A very common question that we receive from clients is regarding their IRA accounts, investment accounts, and retirement accounts. Since a large majority of our clients will set up trusts in order to avoid probate and make things simple for their families when they are gone, a lot of our clients have questions on what they should do with these IRA accounts, investment accounts, and retirement accounts. Specifically, it is very easy to name a beneficiary of an IRA account, investment account, and different types of retirement accounts. Therefore, you technically do not need to retitle these accounts into the name of a trust in order to avoid probate, as these are commonly referred to as non-probate assets, as they can easily transfer to the named beneficiary outside of probate.
However, people also need to be aware of recent Supreme Court decisions regarding inherited IRA accounts. Specifically, you can name a beneficiary on an IRA account. Upon your death, the beneficiary has the option in which to withdraw the funds from the IRA that was inherited, or turn the IRA into an inherited IRA account and continue the account as a tax-deferred savings vehicle. However, an important consideration when it comes to estate planning strategies is the result of a recent Supreme Court decision. The United States Supreme Court recently held that inherited IRAs are not entitled to creditor and bankruptcy protection.
What does this mean? For example, if your son inherits an IRA from you at your death and decides to continue the IRA as an inherited IRA for the purposes of creating a tax-deferred savings vehicle, then that inherited IRA account can be seized for the benefit of any future creditors of your son. Specifically, that inherited IRA account does not provide any asset protection.
Let’s say that John and Jane both pass away with a large IRA account in the total amount of $950,000. John and Jane also had a son, James, who had a lot of financial problems and bad luck. James decided to continue the IRA account after he inherited it and continued the account as an inherited IRA account. A few years later, James was involved in a severe automobile accident and a $1 million judgment was obtained against him. Due to the fact that his insurance only covered the first $500,000 of this judgment, James filed for bankruptcy relief to discharge the remaining $500,000 in liability. However, due to the recent Supreme Court decision, James’ $950,000 inherited IRA account would not be considered an exempt asset, and the bankruptcy court would seize that asset for the benefit of James’ creditors.

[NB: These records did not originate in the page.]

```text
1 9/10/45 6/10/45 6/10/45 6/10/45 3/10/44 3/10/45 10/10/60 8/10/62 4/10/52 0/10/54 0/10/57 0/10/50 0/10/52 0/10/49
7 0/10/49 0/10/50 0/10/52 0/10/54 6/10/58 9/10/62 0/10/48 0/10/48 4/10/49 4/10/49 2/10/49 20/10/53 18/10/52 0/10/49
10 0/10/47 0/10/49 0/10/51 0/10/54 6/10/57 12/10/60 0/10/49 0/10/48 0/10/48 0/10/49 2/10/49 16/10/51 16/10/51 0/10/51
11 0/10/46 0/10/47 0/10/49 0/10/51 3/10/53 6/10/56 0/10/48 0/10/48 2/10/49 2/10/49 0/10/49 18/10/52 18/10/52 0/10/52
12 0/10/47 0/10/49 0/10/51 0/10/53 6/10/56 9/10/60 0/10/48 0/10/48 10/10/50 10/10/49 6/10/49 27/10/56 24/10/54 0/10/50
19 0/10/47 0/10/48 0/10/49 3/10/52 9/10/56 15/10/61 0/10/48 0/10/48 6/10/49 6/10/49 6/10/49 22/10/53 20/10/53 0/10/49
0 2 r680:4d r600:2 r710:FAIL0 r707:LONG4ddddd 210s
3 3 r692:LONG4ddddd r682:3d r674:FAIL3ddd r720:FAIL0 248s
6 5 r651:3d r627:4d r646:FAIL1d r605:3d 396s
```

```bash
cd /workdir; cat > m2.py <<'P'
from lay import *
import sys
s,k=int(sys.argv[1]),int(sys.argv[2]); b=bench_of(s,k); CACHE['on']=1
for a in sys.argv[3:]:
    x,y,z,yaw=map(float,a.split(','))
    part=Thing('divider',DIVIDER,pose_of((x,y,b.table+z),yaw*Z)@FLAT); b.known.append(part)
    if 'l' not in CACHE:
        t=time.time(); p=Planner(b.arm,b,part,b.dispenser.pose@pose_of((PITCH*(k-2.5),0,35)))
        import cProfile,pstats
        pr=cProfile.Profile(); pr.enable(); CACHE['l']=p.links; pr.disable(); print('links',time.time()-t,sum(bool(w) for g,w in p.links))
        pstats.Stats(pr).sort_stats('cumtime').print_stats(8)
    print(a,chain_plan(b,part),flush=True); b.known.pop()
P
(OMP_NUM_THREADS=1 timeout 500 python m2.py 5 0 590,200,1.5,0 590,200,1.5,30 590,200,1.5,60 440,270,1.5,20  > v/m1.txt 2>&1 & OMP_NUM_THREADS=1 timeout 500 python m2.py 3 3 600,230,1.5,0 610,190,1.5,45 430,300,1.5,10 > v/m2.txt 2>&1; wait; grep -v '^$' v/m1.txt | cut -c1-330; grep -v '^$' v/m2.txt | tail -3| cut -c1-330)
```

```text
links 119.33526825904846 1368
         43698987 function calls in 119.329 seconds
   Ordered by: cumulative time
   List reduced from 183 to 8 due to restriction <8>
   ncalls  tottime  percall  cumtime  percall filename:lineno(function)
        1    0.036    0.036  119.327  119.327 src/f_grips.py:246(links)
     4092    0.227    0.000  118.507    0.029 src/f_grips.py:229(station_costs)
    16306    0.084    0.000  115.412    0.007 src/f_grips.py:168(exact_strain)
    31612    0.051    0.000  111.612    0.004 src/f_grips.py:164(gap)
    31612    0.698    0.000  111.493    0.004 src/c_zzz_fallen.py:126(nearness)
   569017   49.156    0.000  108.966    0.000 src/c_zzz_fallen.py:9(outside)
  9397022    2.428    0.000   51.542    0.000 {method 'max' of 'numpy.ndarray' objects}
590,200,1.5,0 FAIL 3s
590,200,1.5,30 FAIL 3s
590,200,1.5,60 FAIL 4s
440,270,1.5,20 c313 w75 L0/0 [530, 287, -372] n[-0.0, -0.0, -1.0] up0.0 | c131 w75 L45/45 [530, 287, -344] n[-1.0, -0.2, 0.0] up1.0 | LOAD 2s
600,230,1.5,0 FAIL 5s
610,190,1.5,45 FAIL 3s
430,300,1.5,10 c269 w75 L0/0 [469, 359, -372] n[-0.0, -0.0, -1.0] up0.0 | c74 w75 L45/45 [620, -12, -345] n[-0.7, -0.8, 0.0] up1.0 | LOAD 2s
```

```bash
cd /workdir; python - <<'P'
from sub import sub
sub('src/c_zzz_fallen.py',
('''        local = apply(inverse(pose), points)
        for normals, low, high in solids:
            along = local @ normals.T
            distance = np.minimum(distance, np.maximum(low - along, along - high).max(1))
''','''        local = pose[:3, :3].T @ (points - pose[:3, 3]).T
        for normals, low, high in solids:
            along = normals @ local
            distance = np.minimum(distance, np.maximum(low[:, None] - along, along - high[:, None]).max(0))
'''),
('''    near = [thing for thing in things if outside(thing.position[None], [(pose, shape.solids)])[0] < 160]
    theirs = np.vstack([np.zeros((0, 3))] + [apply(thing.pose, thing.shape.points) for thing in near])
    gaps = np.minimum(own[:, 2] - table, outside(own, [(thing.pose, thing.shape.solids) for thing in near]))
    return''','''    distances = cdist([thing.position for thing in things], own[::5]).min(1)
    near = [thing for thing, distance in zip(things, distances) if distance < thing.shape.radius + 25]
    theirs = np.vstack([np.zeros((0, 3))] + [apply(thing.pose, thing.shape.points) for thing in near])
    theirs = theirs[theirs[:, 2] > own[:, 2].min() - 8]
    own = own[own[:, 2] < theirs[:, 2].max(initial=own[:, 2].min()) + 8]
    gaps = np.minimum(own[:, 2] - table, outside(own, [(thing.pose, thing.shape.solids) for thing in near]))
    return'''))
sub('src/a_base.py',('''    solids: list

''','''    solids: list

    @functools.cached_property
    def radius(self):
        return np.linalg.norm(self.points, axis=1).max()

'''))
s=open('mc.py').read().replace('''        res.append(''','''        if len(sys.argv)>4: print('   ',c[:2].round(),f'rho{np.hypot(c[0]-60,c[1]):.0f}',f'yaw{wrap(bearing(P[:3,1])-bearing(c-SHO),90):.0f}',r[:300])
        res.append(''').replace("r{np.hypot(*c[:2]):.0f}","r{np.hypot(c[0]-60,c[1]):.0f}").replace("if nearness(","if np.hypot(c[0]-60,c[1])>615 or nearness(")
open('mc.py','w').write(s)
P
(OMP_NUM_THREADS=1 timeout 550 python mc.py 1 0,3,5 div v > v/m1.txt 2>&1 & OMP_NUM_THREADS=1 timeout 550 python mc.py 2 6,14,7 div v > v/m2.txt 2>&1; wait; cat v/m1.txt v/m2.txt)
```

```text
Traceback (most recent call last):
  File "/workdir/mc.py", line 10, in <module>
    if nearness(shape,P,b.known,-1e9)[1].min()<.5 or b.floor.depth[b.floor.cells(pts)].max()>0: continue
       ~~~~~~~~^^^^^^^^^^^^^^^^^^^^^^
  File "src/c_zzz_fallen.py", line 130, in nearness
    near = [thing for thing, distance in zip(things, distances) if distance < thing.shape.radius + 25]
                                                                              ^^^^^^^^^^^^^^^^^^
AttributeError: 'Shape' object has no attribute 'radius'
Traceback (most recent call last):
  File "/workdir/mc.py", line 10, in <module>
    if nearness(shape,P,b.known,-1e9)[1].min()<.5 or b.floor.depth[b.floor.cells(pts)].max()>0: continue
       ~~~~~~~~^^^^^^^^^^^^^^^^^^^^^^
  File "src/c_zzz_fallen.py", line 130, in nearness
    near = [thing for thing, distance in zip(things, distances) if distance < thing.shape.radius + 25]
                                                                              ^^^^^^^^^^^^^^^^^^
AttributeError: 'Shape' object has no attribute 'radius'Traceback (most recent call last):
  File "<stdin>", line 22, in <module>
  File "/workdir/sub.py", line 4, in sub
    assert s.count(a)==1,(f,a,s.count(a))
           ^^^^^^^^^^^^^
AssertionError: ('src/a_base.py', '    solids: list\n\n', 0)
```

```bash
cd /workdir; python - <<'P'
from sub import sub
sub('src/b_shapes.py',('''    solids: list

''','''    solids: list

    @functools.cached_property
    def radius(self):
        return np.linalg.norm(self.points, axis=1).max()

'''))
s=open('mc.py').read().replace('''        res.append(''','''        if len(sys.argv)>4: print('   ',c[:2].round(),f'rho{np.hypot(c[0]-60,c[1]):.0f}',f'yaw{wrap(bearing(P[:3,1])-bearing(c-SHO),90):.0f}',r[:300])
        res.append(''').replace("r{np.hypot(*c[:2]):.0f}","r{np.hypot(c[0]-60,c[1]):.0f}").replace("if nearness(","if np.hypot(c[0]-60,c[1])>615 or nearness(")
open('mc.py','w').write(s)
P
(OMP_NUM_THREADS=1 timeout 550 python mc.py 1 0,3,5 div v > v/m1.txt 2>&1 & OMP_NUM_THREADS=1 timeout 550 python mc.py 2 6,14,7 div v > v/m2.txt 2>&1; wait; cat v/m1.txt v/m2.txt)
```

Therefore, due to these concerns, it may be appropriate to name the trust as the beneficiary of an IRA, investment, or other retirement accounts. If John and Jane had named their trust as the beneficiary of the IRA account, and their trust contained certain asset protection language in the trust, such as staggered distribution to James over the course of his lifetime, then the IRA would be protected from this type of creditor situation.
As such, there may be certain estate planning reasons for naming the trust as the beneficiary of certain IRA, investment, and retirement accounts. However, these important decisions should only be made after a careful and thorough discussion with an experienced and knowledgeable estate planning attorney where you thoroughly discuss your family, life, and financial situation.